De 100 à 200 sociétés ressortent de ce travail ; 60 à 100 entrent finalement en portefeuille, dont 70 à 80 % de grandes entreprises et 20 à 30 % de moyennes et petites. La répartition entre secteurs et pays n’est pas décidée à l’avance : elle découle uniquement des titres retenus, et les écarts avec l’indice restent volontairement contenus. Les titres sont conservés trois à cinq ans, allégés progressivement à mesure que leur cours rejoint la moyenne de leur secteur, et vendus lorsqu’ils deviennent chers ou que leurs fondamentaux se dégradent. Quinze à vingt lignes sont renouvelées chaque année.

Ce que dit le gérant

Pour l’équipe de gestion, la performance d’une stratégie value se joue d’abord sur les erreurs évitées : mieux vaut renoncer à quelques rebonds spectaculaires que de détenir des entreprises bon marché parce qu’elles déclinent. C’est ce choix qui explique le refus de tout pari sectoriel marqué ou de tout pari sur le calendrier de marché.

Performances du fonds

En 2025, le retour des investisseurs vers les entreprises décotées, après plusieurs années dominées par la croissance et la technologie, a porté la performance du fonds. Sa sélection sectorielle, qui écarte les entreprises fragiles au profit de titres solides mais bon marché, lui a permis de profiter pleinement de ce mouvement, sans concentration excessive sur les secteurs les plus cycliques du style value.

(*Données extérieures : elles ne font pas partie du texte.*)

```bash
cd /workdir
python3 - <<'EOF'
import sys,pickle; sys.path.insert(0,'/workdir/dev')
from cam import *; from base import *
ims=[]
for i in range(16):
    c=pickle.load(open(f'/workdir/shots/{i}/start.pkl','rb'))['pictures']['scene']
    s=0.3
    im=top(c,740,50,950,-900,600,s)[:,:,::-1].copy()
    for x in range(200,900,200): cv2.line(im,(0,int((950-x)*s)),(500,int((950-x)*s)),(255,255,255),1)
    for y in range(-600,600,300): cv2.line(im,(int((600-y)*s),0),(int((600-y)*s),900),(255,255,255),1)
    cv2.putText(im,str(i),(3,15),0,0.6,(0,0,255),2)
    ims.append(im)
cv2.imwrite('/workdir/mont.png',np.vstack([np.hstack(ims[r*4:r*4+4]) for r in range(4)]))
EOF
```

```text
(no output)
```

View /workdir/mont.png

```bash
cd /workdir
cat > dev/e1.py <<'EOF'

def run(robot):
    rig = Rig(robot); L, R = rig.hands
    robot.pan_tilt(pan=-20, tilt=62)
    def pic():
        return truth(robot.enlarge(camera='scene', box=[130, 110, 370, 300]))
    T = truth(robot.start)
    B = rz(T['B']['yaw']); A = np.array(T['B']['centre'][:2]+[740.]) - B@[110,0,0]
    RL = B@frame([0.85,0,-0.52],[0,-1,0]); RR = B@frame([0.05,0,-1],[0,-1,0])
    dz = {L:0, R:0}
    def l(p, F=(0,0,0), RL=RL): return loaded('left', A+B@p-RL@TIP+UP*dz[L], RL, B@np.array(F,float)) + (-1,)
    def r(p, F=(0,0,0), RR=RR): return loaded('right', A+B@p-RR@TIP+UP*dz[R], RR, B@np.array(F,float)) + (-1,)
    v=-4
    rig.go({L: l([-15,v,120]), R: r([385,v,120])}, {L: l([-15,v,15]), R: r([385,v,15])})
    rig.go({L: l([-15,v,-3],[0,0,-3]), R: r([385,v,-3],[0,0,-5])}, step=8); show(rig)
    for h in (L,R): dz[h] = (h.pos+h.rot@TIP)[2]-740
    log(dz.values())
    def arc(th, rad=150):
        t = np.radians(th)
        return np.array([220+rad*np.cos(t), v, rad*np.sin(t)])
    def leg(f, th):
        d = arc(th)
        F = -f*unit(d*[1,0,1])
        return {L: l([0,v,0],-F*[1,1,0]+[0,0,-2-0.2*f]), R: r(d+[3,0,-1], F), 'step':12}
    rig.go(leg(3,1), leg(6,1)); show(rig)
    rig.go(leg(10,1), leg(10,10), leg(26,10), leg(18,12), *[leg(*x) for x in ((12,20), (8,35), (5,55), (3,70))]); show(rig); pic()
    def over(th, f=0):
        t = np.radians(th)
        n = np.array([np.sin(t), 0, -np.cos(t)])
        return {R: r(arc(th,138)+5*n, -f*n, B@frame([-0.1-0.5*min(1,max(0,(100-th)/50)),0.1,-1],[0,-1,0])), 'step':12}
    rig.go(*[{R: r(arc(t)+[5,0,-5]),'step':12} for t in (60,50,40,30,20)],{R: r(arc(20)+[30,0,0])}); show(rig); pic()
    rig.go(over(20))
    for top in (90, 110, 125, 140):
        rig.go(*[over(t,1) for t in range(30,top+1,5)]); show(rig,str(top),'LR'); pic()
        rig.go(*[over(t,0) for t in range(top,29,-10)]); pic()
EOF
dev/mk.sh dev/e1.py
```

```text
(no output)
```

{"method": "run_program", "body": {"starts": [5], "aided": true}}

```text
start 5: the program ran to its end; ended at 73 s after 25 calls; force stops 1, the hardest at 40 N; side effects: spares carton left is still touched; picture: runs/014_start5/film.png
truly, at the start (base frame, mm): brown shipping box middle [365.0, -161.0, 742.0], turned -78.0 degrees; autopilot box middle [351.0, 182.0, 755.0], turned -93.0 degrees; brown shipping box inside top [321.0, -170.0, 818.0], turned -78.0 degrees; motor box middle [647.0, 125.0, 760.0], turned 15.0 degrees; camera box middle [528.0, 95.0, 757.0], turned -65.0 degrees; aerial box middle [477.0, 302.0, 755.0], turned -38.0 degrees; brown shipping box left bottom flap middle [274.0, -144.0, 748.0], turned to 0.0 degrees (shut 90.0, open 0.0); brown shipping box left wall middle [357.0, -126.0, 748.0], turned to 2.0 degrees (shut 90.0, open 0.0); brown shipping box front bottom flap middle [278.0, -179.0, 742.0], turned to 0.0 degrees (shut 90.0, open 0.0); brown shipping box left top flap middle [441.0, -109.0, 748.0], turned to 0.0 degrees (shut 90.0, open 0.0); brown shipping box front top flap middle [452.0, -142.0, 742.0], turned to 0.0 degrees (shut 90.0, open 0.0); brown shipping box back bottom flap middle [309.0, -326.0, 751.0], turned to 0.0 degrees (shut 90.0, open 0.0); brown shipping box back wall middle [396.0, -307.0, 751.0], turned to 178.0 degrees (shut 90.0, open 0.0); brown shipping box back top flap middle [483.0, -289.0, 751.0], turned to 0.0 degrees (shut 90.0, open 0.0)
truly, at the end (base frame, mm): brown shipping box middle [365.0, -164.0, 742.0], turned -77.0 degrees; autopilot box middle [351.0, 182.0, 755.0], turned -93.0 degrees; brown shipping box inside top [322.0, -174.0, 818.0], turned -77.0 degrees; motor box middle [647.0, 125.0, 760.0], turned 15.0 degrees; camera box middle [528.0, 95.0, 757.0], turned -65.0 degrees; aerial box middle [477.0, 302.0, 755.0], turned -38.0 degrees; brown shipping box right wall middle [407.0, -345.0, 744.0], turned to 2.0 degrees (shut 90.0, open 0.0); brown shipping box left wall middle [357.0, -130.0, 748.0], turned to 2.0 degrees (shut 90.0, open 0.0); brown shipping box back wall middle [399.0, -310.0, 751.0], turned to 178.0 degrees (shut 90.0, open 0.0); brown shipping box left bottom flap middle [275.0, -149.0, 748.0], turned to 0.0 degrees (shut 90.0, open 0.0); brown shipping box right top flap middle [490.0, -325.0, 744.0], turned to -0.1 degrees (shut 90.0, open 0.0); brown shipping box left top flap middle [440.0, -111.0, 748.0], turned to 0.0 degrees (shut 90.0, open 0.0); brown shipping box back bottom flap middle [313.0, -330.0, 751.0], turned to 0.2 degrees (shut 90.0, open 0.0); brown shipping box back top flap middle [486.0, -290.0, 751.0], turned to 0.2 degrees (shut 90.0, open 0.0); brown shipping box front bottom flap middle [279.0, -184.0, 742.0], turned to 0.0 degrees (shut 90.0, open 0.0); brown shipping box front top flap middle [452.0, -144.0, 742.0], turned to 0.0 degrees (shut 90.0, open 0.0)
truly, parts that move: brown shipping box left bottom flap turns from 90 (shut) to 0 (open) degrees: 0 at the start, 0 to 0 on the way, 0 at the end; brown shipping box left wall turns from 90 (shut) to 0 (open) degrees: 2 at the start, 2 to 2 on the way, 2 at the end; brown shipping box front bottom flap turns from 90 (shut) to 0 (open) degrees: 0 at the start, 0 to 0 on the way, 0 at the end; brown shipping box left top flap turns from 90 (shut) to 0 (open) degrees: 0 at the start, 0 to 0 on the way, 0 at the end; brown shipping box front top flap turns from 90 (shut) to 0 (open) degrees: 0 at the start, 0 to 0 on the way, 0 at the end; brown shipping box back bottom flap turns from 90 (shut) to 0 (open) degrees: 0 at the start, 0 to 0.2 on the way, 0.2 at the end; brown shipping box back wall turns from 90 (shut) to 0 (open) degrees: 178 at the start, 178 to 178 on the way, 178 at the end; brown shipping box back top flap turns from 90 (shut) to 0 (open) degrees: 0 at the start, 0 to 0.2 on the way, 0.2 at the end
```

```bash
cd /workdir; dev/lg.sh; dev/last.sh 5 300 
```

Les performances passées ne préjugent pas des performances futures. La performance indiquée est nette des frais de gestion du fonds, mais avant les frais du contrat d’assurance-vie.

Performance 2025
Fonds
+31,95 %
Les performances passées ne préjugent pas des performances futures.

Points forts

  • Une approche « best-in-value » qui vise d’abord à écarter les fausses bonnes affaires : les entreprises bon marché mais durablement fragiles sont éliminées avant toute décision d’achat
  • Un tri appliqué secteur par secteur, qui aboutit à un portefeuille équilibré entre activités, là où la plupart des fonds value se concentrent sur les secteurs les plus cycliques (énergie, matériaux, automobile)
  • Un moyen de s’exposer au style value sans avoir à choisir le bon moment d’entrée : le fonds tend à mieux résister que ses concurrents value dans les phases défavorables à ce style, tout en profitant des phases favorables
  • Un niveau de risque proche de celui du marché actions européen, ce qui est rare pour un fonds value

Éléments à surveiller

  • La contrepartie de cet équilibre sectoriel : dans chaque secteur, le fonds détient des entreprises de qualité moyenne plutôt que les leaders de leur activité
  • Le secteur technologique est systématiquement sous-représenté, ce qui pénalise le fonds lorsque le marché est porté par les valeurs de croissance et le numérique
  • Un fonds 100 % actions, dont la valeur peut baisser fortement sur une année, et dont le style value peut rester à l’écart du marché pendant plusieurs années consécutives
Avertissement
Cette fiche est réalisée à titre informatif et pédagogique. Elle ne constitue pas un conseil en investissement financier et ne saurait être interprétée comme une recommandation personnalisée d’achat ou de vente. L’analyse présentée reflète une situation à une date donnée et est susceptible d’évoluer. Les performances passées ne préjugent pas des performances futures. Investir sur des unités de compte comporte un risque de perte en capital ; le capital et les revenus ne sont pas garantis et dépendent de l’évolution des marchés financiers.